|The Insectarium is housed in the Old Customs House
on Canal Street in New Orleans
On the first floor of the Custom House on Canal Street in New Orleans, the Audubon Institute opened the city’s first insectarium. For twelve years the insectarium has been in the works behind the scenes and finally opened its doors to the public last week. I went with my cousin Ian on Tuesday to visit the array of ants, patent leather beetles, butterflies, and katydids.
|Ants go marching . . .
I was impressed by the ant farm. Along a wall in the museum’s main hallway has been constructed a sizable ant farm that spans about ten or more feet (I’m just guessing here). I was ready to spot the queen ant in her chambers but I could not find her but one of the museum volunteers told me that she is known to appear every once in a while but is usually surrounded by her ardent followers. Apparently, she is moved from chamber to chamber every once in a while and the lucky visitor who happens to be present can witness the event, but alas we were not fortunate enough to witness the royal entourage.
On the day we visited the insectarium, the black widow spider seemed to be missing. Ian and I looked for her but we could not find her, only an empty web. Hopefully, she did not escape! We informed the entomologist standing nearby and he said they were aware of the fact and were hoping she was hiding and not escaping.
Of course, the insectarium boasts the usual array of bugs: spiders, cockroaches, beetles galore, including the impressive diving beetle. One of the nice things about the insectarium is that it provides a place to view all of these bugs without fighting the urge to stomp on one of them. Probably, if I ever see a black widow spider coming my way, I am not going to point at it red belly and say, “look at that hour-glass shape, how fascinating!” I am going to either run away or defend myself. At the insectarium, however, the need for man to defend himself in his natural environment goes away, and I can safely admire the termites and cockroaches, without wondering if I should call Terminix (who happens to be a major sponsor for the insectarium).
|Kids gawk at the Insectarium
I could have done without Joan Riversfly done up like a bug and yakking about insects on a big screen TV. And I did think some of the exhibits were lackluster, especially the underground gallery which was supposed to make you feel like you were bug-sized. Either I didn’t get it or my imagination has run dry. Also, the honey bee exhibit should be at the same size as the ant farm: huge. But, hey, it was still cool watching a few bees gather their nectar and return to a very small hive.

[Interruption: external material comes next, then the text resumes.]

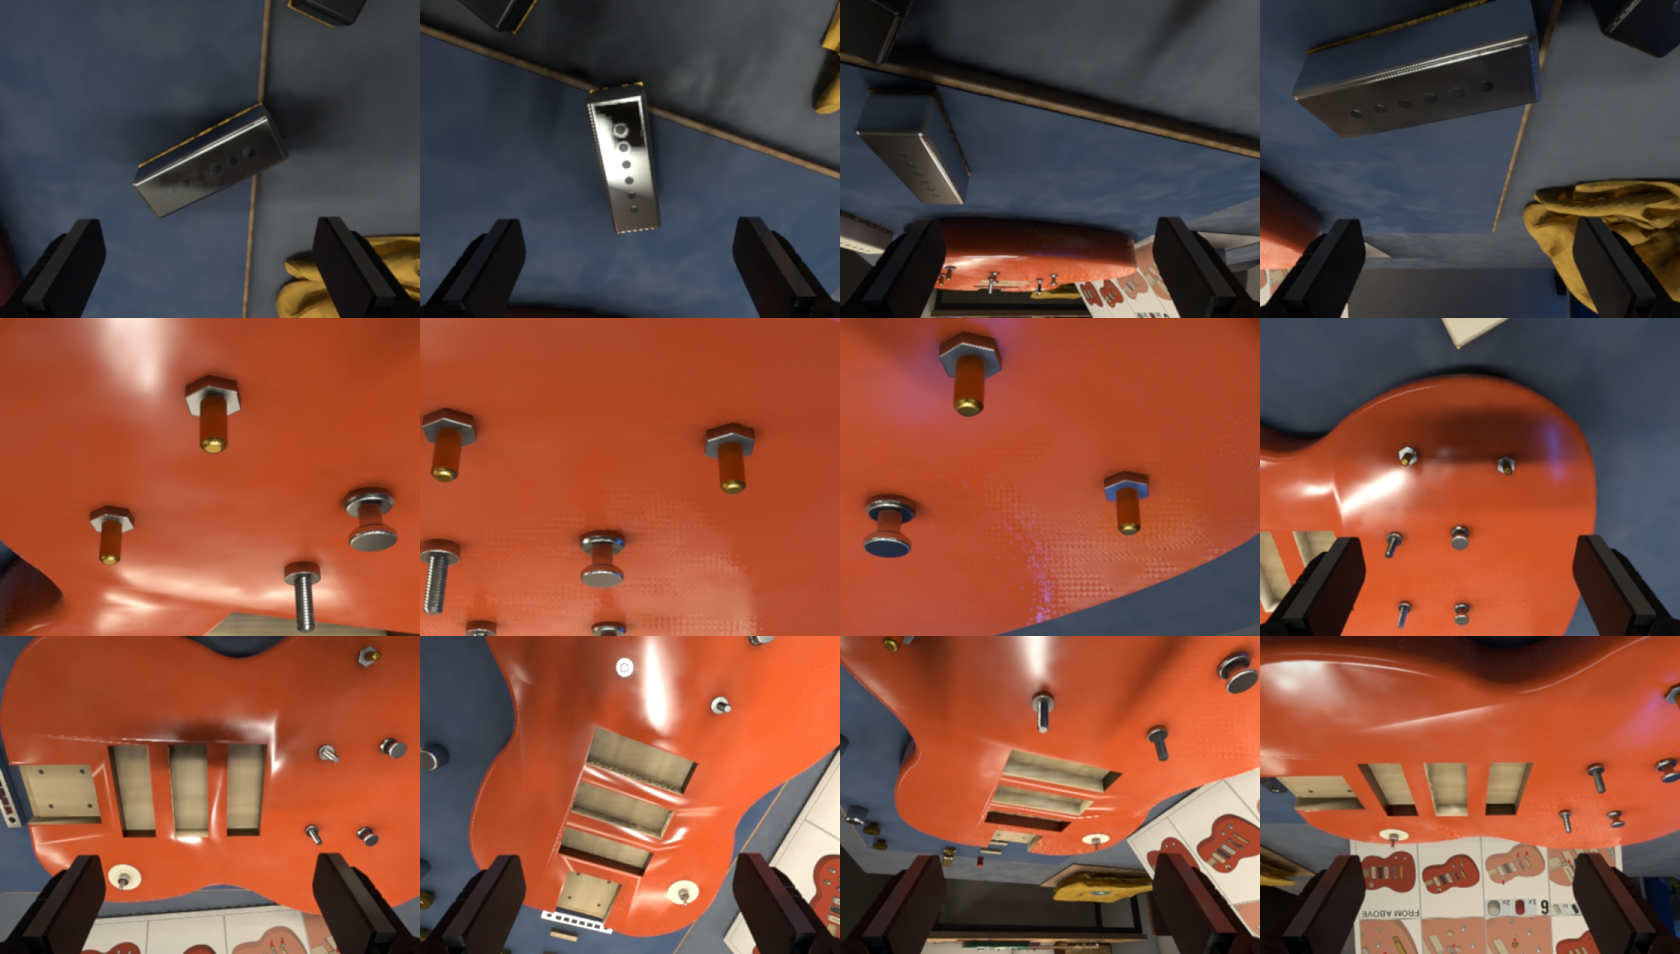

The most impressive gallery was the butterfly gallery. The first part is the metamorphosis gallery. Here, you can see all the stages in their natural glory. It was really fascinating to look at the butterflies lined up in their various stages of metamorphosis. It still boggles my mind that a caterpillar can change from a lumpy piece of fat into a diaphanous spectacle in a matter of days. Wow.
|A museum interpreter answers questions.
I think of metamorphosis as a different form of birth, I guess. The human baby comes out of the womb wet and hairless and over time grows up and after a while looks quite different from the infant he or she once was. But with a caterpillar, it is quite a different story. They basically turn from one species to another. But, I guess it would be like if a human baby was born looking like a fetus. When it was born it would pretty much act like a caterpillar: slow-moving and eating a lot. In the human’s case that would mean a plentitude of milk and baby food as it fattened up and then curled up into a leathery cocoon for a few weeks only to emerge a post-pubescent, adult-ready human. Mothman, anyone? I am kind of glad, though that puberty is not as bad as metamorphosis would probably be. Can you imagine how embarrassing it would be if you entered the pupa stage like in the middle of gym class? Gross …
After the metamorphosis gallery, we were gladly marshaled into the butterfly gallery where you can watch the insects flutter about in an oriental style garden complete with music and coy fish swimming in an ornate pond. It was a nice way to end the visit to the museum.
I highly recommend this museum. It is fun and freaky. I think any age group would find it interesting and enjoyable. The price is about 15 dollars for adults and I forget how much it is for children under the age of twelve, but hey, I was not looking. You can get an insectarium + zoo + aquarium package but I would not rush your insect trip. Take your time and enjoy the bugs!